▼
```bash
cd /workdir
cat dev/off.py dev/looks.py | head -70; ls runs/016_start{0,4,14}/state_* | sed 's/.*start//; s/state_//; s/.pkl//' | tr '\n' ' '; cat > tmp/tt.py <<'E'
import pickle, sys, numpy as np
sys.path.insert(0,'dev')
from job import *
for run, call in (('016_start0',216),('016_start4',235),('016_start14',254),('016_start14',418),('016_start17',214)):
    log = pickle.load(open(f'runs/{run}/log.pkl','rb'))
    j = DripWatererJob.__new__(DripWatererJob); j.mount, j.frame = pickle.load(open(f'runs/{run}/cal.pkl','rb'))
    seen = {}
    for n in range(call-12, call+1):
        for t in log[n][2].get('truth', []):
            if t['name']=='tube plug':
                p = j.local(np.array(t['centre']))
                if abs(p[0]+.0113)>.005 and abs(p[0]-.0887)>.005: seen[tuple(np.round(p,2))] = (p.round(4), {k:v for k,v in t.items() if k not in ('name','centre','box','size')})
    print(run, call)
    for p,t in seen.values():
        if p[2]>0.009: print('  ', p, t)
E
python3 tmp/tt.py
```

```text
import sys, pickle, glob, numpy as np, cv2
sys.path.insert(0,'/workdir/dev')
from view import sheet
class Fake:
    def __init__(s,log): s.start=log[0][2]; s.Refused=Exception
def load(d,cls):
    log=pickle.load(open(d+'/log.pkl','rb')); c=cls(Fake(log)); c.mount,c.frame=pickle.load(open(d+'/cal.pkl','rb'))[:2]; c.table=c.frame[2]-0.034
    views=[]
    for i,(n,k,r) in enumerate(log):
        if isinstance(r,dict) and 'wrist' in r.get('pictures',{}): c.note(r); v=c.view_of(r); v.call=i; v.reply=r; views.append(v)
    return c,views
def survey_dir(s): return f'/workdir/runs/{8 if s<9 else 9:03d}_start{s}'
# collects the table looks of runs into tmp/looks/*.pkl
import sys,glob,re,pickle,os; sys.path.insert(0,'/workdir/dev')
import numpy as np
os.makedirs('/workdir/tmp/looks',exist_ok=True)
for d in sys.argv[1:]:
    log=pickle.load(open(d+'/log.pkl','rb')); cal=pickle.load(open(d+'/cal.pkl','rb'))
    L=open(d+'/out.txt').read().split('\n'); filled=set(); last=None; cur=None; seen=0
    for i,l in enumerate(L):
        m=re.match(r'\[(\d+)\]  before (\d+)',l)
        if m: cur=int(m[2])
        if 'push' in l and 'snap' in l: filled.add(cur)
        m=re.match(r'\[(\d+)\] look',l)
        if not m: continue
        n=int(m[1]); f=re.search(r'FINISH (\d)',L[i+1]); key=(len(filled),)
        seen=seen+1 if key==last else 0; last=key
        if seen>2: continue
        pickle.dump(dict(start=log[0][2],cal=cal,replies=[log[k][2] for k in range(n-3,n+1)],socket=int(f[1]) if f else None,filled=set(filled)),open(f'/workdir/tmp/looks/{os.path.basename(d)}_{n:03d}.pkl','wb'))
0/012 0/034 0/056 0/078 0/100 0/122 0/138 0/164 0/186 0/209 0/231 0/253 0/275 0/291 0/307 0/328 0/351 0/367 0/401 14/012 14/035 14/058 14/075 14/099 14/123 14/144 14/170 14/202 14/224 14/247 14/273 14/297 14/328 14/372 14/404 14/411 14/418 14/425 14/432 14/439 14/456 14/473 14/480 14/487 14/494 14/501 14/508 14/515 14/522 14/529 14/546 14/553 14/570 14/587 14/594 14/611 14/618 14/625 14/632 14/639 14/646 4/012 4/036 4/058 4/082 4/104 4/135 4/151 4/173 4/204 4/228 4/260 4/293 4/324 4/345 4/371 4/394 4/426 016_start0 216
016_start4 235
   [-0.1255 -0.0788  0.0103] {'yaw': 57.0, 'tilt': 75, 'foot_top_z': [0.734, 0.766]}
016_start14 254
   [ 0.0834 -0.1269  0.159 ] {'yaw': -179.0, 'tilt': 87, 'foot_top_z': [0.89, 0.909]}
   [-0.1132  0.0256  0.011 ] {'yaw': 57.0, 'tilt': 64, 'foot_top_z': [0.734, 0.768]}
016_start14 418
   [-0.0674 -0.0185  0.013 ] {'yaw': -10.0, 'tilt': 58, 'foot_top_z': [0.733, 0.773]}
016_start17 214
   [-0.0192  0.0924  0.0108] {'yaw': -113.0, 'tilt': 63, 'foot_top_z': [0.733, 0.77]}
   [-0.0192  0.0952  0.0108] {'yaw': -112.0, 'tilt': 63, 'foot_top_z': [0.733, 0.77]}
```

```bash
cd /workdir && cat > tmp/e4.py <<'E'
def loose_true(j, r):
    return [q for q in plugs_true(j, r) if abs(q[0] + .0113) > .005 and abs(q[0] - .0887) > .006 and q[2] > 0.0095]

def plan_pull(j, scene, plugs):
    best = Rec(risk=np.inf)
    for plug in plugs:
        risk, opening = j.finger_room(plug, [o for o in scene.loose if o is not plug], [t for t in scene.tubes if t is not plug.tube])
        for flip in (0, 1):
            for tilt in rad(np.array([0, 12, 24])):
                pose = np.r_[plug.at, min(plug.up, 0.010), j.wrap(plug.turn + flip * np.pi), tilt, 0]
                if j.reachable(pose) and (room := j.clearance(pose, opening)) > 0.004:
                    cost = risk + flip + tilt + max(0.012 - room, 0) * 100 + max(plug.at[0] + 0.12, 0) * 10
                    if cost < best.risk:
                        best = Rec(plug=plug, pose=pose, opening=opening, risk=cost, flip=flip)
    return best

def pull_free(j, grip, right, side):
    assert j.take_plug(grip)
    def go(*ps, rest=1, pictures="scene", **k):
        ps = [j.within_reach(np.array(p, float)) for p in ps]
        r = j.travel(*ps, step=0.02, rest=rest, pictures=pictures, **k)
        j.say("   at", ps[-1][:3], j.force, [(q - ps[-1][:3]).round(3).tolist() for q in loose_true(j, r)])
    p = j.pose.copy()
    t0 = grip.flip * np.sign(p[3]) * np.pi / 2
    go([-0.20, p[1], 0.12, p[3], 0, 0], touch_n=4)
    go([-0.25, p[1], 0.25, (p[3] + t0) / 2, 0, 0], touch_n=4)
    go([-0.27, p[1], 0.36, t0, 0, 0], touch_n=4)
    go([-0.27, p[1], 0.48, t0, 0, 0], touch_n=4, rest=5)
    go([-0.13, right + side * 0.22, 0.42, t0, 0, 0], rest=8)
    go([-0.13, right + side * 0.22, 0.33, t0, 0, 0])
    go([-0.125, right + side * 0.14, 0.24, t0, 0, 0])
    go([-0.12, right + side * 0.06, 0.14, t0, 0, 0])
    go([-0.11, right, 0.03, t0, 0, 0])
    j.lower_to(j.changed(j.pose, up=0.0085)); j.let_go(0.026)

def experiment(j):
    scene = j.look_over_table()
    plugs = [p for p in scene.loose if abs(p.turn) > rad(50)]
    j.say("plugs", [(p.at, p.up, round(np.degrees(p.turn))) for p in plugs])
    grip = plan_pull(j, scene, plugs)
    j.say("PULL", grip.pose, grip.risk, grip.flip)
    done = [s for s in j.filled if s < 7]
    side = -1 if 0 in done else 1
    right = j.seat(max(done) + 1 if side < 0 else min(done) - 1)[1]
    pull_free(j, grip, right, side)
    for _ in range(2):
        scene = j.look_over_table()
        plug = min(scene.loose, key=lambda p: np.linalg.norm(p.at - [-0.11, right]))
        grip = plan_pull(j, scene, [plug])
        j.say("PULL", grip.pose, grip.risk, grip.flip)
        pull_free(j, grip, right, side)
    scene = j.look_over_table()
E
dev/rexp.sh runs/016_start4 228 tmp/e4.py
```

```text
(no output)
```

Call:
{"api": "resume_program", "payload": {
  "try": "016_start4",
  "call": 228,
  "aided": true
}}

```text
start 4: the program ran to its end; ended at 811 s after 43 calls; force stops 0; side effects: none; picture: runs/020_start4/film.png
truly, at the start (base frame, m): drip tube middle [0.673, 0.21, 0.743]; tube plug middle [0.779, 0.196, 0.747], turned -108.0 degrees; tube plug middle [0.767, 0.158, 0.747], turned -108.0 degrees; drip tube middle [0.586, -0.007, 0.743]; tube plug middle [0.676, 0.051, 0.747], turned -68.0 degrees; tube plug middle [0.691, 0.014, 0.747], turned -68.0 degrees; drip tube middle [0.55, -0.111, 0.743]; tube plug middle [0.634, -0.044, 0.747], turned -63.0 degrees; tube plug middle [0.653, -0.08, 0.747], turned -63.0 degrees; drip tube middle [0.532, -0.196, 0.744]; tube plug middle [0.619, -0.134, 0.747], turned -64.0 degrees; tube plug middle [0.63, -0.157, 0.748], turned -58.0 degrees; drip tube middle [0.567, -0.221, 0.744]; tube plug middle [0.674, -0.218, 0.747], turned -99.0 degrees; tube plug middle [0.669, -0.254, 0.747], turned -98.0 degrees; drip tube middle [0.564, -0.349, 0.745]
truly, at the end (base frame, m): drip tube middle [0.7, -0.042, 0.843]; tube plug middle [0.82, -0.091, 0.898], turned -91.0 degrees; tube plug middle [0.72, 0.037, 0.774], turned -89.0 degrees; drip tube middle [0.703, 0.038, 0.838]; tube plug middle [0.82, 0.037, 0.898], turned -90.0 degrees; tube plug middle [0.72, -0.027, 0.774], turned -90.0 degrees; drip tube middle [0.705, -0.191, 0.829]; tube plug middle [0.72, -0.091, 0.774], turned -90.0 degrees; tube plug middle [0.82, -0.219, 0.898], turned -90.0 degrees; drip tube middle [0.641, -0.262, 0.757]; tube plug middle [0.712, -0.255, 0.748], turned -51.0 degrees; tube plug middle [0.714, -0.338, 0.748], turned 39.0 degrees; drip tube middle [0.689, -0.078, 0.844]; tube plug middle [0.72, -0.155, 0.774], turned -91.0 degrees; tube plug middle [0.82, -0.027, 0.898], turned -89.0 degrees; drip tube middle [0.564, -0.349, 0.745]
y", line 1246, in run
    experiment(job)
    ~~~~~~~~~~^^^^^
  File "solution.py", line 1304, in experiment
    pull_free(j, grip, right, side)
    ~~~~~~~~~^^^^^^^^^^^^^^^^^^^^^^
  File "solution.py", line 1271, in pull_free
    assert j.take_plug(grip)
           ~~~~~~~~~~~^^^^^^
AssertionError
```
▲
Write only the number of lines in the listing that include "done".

3